Recently, we have challenged the salivary route of transmission for the B. afzelii and European Lyme disease vector I. ricinus [24] and provided new data which supported the original concept of direct ‘gut-to-mouth’ route of the host infection by Borrelia spirochaetes suggested by Willy Burgdorfer and others [37,38]. Our study challenged the role of I. ricinus saliva in the infectivity and survival of B. afzelii spirochaetes. We suggested that the main requirement for B. afzelii survival and successful host colonization is a complex remodelling of surface antigens and not the immunomodulatory effect of tick saliva. B. afzelii was depicted as an independent, motile bacterium that actively migrated from the tick midgut towards the host tissues [24].

The current study provides an additional piece of evidence that I. ricinus salivary glands and saliva proteins do not play a decisive role in B. afzelii transmission, suggesting that transmission of spirochaetes happens independently of continuous tick feeding (blood uptake and salivation). RNAi-mediated knock-down of four essential tRNA synthetases resulted in severe phenotypes regarding the progression of I. ricinus feeding. However, B. afzelii spirochaetes were transmitted in comparable quantities to the normally feeding dsRNA-mock control. We argue that, during tick feeding, I. ricinus ticks serve as a mere vehicle that needs to (i) mediate the connection with host tissues using hypostome mechanics and early saliva, and (ii) take up initial blood meal to trigger the infectivity of B. afzelii spirochaetes. This all facilitates an essential bridging of tick midgut with vertebrate bloodstream, enabling Borrelia to transverse between these two hosts. We suggest that spirochaetes then actively transverse into the host independently of concomitant processes inherent to tick feeding. We argue that the success of B. afzelii dissemination in the host is mainly determined by their ‘infectivity mode’, a shift undertaken while in the tick midgut, rather than continuous support of tick salivation.

We suggest that similar studies involving other tick and Borrelia species should be conducted to answer the question of whether our data are specific to the European case of B. afzelii and I. ricinus, or a general phenomenon that tick saliva is dispensable for successful Borrelia transmission.

Conclusion

In this study, we have:

Identified and validated four tick tRNA synthetases across two developmental stages of I. ricinus. Using RNA interference, we have demonstrated that tRNA synthetases represent promising anti-tick targets, which warrant the design of selective inhibitors.

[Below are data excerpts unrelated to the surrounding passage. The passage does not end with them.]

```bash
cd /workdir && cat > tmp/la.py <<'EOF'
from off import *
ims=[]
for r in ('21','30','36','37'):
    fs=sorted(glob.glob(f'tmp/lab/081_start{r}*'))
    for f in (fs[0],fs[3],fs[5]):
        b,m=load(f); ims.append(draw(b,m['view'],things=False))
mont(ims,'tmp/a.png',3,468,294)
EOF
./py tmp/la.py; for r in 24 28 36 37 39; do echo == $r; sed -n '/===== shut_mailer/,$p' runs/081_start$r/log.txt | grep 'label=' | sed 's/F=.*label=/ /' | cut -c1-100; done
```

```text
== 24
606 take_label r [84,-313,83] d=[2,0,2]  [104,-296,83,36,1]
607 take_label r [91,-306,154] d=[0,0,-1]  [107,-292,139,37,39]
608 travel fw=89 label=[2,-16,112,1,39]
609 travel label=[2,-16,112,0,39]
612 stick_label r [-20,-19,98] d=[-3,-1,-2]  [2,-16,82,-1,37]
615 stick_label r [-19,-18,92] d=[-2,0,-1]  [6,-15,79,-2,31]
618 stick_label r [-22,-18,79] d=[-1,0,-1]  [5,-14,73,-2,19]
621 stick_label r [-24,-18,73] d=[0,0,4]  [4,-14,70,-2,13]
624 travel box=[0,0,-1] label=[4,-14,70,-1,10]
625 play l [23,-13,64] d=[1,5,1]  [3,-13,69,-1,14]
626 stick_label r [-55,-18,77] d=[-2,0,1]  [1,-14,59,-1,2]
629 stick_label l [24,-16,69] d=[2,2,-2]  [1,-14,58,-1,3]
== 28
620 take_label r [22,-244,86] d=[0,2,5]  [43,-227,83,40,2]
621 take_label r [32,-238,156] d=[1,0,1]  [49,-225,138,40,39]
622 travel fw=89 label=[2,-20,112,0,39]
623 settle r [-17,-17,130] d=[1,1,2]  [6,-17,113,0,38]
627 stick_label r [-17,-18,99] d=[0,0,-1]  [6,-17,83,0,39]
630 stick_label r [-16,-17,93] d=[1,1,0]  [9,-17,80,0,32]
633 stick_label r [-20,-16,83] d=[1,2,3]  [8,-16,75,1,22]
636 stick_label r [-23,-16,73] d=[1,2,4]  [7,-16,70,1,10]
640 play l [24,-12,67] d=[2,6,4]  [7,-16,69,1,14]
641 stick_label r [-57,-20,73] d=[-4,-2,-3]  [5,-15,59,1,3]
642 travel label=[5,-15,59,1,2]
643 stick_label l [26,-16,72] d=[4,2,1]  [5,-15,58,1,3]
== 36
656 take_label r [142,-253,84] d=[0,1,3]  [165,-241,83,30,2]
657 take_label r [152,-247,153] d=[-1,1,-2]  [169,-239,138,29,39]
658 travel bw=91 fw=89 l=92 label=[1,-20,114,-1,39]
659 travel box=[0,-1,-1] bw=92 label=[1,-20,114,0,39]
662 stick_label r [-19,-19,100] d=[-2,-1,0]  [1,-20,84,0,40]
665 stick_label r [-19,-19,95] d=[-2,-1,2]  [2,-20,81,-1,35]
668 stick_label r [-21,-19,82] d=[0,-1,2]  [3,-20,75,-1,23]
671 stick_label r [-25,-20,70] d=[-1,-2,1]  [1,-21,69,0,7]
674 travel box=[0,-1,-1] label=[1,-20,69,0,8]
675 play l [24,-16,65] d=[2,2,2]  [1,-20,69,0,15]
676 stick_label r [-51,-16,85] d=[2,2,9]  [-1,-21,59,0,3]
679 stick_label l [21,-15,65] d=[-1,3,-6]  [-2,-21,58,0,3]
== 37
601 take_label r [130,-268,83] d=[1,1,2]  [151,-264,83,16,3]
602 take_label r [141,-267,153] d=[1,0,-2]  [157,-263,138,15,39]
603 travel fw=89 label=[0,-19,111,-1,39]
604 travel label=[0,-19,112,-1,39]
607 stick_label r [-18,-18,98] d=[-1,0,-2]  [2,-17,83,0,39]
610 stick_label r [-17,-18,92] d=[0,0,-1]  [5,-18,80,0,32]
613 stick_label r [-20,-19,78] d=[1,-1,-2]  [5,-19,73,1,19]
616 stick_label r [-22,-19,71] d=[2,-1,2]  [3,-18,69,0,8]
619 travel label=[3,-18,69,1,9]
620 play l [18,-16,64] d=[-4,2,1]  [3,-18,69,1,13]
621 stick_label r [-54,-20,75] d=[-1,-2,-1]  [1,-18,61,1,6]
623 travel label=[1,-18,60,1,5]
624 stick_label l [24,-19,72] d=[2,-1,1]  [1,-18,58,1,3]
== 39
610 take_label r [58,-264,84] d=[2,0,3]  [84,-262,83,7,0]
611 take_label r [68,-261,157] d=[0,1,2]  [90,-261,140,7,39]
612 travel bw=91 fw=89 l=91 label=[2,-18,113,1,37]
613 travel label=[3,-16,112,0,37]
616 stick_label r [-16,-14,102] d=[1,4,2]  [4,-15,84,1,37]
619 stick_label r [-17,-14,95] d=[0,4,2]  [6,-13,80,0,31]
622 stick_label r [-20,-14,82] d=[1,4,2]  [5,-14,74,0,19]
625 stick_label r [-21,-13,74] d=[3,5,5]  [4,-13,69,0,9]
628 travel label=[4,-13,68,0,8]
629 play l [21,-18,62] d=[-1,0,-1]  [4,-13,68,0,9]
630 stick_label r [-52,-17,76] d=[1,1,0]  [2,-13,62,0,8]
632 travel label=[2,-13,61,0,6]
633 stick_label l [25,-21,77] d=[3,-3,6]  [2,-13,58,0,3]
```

Demonstrated that silencing of tRNA synthetases severely impairs I. ricinus feeding and retards the normal function of tick tissues, including salivary glands, which is best exemplified by leu-tRNA KD ticks. The leu-tRNA KD nymphs gained virtually no weight from blood-feeding (0.3 mg compared to 0.24 mg of unfed nymphs). Interestingly, these severely handicapped nymphs did not lose their capacity to transmit B. afzelii spirochaetes. These data indicate that tick physiology, including salivary gland products, is dispensable for the dissemination of B. afzelii spirochaetes.

Expressed our opinion that arrest in tick feeding is not a sufficient phenotype to prevent B. afzelii transmission. This, to a large extent, negates the ambition to prevent Lyme borreliosis by antibody-mediated targeting of I. ricinus salivary proteins.